SEMI-OBJECTIVE MEASURE
Measurement where the instrument itself is not susceptible to observation bias, but how the instrument is used in the study can influence the results, and thus the results can be susceptible to observation bias (e.g. accelerometers per se are objective but the caregiver awareness of group allocation could influence the amount of activity they encourage or discourage in their dog thus affecting the results of the study)
SENSITIVITY
The ability of a test to correctly identify those individuals with the condition – true positives. Thus a highly sensitive test gives few ‘false-negative’ outcomes.
STATISTICALLY SIGNIFICANT
In research, statistical tests determine the likelihood that a result arose by chance. The scientific norm is p<0.05 for statistical significance
SPECIFITY
The ability of a test to correctly identify those individuals without the condition – true negatives. Thus a highly specific test gives few ‘false-postive’ outcomes.
SUBJECTS
Animals being used in a study; can be human or non-human, and may be patients (diseased) or normal.
SUBJECTIVE OUTCOME
Outcome measures that are susceptible to observation bias.
SUBSTANTIAL EVIDENCE
Evidence consisting of one or more adequate and well-controlled studies, such as, a study in a target species, a study in laboratory animals, a field investigation, a bioequivalence study, or an in vitro study, by experts qualified by scientific training and experience to evaluate the effectiveness of the drug involved, on the basis of which it could fairly and reasonably be concluded by such experts that the drug will have the effect it purports or is represented to have under the conditions of use prescribed, recommended, or suggested in the labeling or proposed labeling thereof.
VALIDATION
Refers to whether the claims (e.g. about what an instrument measures) can be justified and supported.
VALIDITY – (external)
The extent to which the research findings can be generalised to the wider population of interest and applied to different settings – a.k.a generalizability.
VALIDITY – (internal)
The ability of an instrument (method, questionnaire) to measure what it is intended to measure. Or the validity of specific study results based on the study design and implementation.
VALIDATED OUTCOME MEASURE
There is no defined endpoint of validity. A valid instrument is one where more research and information would not substantially change the inference about the function of the instrument. An valid outcome measure is one that shows the following components of validity:
Face validity
Construct validity
Content validity
Responsiveness validity
Test-retest stability
Criterion validity
External validity
VISUAL ANALOGUE SCALE (VAS)
This is a psychometric response scale which can be used in questionnaires. It is used for subjective assessment of the intensity of characteristics (pain) that cannot be directly measured but which are believed to range across a continuum of values. It consists of a line of usually 100mm in length, with descriptive tethers at each end.
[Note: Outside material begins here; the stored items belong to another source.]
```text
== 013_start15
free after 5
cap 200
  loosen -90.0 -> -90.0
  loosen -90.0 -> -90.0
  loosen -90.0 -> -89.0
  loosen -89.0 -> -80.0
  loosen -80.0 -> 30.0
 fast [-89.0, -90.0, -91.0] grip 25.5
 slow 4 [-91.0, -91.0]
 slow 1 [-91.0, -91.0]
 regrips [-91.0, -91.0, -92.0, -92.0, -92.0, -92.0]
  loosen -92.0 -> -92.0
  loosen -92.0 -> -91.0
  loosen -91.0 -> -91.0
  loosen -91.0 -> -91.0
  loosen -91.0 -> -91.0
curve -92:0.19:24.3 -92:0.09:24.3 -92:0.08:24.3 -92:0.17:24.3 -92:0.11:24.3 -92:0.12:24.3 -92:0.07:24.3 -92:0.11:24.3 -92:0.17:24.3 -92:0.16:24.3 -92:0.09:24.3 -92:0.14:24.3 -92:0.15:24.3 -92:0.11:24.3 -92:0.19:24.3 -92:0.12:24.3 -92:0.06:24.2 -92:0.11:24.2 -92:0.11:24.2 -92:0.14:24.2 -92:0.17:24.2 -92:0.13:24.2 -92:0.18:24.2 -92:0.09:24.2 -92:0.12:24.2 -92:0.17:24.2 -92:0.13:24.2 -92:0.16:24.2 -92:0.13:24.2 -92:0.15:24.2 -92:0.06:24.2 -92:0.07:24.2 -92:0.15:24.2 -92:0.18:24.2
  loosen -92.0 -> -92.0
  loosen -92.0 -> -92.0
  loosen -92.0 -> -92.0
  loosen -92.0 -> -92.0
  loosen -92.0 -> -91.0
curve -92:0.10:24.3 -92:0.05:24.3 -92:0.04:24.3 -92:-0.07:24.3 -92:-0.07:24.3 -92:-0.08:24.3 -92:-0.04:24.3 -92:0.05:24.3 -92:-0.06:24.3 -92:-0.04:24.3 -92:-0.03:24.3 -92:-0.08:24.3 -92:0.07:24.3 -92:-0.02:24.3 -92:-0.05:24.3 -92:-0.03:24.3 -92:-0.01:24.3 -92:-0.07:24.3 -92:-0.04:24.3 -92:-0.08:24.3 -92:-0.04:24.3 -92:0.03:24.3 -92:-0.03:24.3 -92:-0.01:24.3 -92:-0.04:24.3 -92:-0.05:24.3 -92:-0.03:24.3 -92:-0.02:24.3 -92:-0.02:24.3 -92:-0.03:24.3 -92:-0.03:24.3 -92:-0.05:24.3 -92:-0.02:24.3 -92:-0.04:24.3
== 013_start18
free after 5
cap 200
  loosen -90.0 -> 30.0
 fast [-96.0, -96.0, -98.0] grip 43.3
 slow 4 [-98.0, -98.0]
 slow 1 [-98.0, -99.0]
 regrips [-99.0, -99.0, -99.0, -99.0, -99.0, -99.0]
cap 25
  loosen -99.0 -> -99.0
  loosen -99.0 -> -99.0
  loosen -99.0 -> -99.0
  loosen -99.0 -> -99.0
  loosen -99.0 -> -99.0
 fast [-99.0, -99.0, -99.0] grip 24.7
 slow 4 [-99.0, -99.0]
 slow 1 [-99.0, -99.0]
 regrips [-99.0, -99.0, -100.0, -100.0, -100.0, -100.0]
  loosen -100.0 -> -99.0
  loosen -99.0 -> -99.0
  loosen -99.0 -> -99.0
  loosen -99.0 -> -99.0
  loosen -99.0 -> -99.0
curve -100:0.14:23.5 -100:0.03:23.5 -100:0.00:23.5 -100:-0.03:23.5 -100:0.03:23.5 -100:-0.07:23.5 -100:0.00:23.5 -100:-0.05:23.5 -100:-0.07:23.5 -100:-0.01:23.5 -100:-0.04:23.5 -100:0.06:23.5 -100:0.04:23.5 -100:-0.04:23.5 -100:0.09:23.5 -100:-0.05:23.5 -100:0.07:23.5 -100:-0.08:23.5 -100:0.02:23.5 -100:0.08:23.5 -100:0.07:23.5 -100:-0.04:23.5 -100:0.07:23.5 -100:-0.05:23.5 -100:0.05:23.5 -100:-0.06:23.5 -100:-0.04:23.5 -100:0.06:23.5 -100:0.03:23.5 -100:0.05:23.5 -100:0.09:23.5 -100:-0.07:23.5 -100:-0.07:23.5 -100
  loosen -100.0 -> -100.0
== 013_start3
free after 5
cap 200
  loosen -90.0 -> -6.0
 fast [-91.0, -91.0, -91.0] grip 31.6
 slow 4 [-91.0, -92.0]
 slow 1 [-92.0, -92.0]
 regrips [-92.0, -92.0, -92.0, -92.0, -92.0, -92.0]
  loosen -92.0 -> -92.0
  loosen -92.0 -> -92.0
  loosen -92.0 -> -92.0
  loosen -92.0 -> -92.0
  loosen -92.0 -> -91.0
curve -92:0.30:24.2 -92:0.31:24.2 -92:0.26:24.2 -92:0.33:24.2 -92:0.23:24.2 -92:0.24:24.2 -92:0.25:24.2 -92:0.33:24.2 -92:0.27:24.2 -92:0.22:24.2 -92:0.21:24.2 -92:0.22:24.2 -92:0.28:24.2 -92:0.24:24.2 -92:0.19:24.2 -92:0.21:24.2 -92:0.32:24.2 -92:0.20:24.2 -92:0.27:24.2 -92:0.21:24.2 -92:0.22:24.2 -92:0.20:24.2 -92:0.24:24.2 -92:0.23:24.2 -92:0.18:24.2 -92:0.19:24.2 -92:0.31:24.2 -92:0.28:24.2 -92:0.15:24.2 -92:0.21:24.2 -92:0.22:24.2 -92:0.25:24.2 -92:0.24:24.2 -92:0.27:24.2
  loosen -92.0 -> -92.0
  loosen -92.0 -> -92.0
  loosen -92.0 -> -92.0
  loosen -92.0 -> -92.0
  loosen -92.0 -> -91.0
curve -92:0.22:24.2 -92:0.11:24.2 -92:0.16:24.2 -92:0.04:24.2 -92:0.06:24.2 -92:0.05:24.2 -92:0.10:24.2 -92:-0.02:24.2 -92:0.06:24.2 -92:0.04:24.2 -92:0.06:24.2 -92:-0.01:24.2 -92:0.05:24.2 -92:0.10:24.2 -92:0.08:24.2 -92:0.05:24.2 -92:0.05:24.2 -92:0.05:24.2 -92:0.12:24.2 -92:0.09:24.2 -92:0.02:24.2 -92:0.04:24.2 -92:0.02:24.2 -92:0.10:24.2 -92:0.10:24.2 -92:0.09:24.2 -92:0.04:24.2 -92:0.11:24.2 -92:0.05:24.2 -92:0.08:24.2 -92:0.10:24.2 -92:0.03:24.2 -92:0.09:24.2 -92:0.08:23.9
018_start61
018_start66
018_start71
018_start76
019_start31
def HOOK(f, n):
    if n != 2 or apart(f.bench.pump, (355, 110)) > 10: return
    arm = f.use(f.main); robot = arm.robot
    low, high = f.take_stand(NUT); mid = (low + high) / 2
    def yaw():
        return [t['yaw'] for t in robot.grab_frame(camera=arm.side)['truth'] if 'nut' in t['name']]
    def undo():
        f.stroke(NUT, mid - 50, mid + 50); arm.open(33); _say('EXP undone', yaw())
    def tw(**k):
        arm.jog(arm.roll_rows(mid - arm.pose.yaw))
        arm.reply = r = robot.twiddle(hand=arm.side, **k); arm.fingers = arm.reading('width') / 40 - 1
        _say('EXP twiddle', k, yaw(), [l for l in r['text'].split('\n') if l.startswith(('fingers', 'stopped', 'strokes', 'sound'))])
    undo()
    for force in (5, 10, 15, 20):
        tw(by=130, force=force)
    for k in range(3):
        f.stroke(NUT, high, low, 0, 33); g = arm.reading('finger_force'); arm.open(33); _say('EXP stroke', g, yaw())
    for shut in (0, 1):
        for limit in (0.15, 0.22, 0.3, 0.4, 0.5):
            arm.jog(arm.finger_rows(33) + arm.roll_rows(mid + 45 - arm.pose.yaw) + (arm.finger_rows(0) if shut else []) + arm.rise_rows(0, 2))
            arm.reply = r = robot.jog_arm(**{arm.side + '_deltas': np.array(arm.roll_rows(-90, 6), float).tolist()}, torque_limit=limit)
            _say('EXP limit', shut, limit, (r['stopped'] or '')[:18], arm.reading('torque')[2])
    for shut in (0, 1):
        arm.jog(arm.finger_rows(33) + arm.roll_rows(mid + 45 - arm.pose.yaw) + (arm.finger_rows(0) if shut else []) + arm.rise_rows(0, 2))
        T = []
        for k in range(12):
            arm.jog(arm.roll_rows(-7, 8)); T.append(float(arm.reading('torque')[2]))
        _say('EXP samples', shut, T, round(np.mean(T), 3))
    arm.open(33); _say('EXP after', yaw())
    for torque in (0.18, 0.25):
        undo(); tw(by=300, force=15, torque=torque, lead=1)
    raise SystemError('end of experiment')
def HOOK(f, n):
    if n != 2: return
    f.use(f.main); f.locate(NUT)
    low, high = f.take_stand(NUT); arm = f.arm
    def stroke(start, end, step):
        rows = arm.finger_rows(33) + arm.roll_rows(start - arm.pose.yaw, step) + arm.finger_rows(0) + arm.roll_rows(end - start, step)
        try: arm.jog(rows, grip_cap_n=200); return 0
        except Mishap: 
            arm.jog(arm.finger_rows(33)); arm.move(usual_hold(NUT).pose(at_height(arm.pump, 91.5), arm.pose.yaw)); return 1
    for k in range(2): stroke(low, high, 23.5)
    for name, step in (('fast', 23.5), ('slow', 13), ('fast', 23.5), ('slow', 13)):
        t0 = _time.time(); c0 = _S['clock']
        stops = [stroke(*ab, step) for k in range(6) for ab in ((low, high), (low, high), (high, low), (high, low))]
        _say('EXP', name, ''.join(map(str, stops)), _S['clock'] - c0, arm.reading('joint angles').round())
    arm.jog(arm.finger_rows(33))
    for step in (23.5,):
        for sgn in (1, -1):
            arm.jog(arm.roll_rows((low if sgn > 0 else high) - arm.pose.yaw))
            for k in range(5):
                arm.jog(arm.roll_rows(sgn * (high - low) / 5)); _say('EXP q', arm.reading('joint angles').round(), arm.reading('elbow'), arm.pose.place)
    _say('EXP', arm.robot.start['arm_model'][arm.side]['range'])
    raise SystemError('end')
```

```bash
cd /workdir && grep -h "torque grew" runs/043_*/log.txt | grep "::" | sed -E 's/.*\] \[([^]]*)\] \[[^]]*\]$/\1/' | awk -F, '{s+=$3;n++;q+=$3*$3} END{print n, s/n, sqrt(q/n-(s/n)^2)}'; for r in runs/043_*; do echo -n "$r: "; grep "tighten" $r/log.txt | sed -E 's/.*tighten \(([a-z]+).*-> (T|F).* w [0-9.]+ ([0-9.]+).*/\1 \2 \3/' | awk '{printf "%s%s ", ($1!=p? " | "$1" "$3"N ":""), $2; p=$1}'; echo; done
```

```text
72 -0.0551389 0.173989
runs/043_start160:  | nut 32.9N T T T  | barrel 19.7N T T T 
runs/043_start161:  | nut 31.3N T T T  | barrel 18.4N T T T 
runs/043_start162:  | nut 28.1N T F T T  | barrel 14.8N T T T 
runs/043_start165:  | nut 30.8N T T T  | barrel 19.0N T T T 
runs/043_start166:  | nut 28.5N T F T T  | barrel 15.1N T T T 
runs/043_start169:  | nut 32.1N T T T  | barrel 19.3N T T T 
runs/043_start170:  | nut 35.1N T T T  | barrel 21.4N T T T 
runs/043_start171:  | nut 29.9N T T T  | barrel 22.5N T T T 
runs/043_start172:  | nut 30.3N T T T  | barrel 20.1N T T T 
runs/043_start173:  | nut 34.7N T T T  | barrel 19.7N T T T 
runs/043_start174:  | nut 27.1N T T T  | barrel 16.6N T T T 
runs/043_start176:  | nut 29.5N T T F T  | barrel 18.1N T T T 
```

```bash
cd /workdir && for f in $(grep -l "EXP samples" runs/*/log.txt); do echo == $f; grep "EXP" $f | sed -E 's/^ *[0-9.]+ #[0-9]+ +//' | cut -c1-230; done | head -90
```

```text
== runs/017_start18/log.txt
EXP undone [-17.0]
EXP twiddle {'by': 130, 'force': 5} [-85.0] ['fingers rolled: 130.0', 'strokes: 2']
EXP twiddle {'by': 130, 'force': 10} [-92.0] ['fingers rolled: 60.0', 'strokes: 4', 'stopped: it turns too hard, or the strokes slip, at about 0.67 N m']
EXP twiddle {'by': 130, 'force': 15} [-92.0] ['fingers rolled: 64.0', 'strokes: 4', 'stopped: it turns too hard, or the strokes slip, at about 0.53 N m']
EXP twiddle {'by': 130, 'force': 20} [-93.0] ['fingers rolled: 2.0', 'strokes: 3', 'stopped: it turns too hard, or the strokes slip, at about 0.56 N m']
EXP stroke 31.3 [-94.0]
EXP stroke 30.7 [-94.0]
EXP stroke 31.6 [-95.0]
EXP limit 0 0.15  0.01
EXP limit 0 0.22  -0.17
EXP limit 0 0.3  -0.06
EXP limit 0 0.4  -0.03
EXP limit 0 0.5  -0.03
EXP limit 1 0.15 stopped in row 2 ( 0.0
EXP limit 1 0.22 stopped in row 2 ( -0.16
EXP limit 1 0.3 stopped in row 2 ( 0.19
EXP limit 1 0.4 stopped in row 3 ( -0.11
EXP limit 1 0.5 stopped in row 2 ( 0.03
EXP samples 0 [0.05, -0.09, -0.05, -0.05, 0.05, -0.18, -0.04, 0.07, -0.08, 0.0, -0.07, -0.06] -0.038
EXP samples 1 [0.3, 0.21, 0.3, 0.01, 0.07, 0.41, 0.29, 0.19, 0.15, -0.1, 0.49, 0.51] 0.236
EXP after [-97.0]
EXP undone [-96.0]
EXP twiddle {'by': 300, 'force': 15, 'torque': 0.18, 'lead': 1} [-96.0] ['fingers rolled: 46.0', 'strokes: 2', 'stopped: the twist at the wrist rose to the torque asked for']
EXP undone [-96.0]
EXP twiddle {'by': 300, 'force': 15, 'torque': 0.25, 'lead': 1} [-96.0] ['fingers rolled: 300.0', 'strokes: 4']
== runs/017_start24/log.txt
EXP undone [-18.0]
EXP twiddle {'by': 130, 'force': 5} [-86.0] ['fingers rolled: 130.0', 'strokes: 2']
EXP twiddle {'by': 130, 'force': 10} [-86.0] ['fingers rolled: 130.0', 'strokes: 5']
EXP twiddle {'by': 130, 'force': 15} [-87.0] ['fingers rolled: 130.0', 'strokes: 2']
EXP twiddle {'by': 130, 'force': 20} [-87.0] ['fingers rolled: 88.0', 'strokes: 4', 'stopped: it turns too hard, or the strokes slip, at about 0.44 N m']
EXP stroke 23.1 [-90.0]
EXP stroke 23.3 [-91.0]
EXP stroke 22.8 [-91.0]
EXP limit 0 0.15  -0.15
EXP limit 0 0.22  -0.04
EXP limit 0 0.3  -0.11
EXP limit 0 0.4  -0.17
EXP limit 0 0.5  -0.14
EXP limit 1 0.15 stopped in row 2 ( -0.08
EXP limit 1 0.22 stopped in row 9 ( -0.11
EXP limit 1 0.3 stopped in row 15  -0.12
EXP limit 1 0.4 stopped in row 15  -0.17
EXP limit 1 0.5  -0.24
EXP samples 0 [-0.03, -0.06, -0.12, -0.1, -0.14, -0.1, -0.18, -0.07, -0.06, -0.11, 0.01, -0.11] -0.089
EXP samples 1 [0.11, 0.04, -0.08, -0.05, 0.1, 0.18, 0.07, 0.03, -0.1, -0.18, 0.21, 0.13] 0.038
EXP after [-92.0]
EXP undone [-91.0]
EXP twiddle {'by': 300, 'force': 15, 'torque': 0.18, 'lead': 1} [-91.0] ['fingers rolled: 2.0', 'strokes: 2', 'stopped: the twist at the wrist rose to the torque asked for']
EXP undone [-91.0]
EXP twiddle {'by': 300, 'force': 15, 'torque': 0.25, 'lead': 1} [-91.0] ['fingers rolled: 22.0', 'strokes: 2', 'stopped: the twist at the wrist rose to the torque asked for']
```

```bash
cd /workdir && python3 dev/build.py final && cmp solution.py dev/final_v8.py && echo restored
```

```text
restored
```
The addition of interval marks or other descriptors or numbers along the length move the VAS towards an interval scale.
Von FREY
A von Frey hair is a type of aesthesiometer designed in 1896 by Maximilian von Frey. Von Frey filaments rely on the principle that an elastic column, in compression, will buckle elastically at a specific force, dependent on the length, diameter and modulus of the material. Used to test mechanical sensitivity. The term von Frey is also used to refer to modern fixed versions of von Frey hairs – usually a pipette-tip like end attached to a load cell.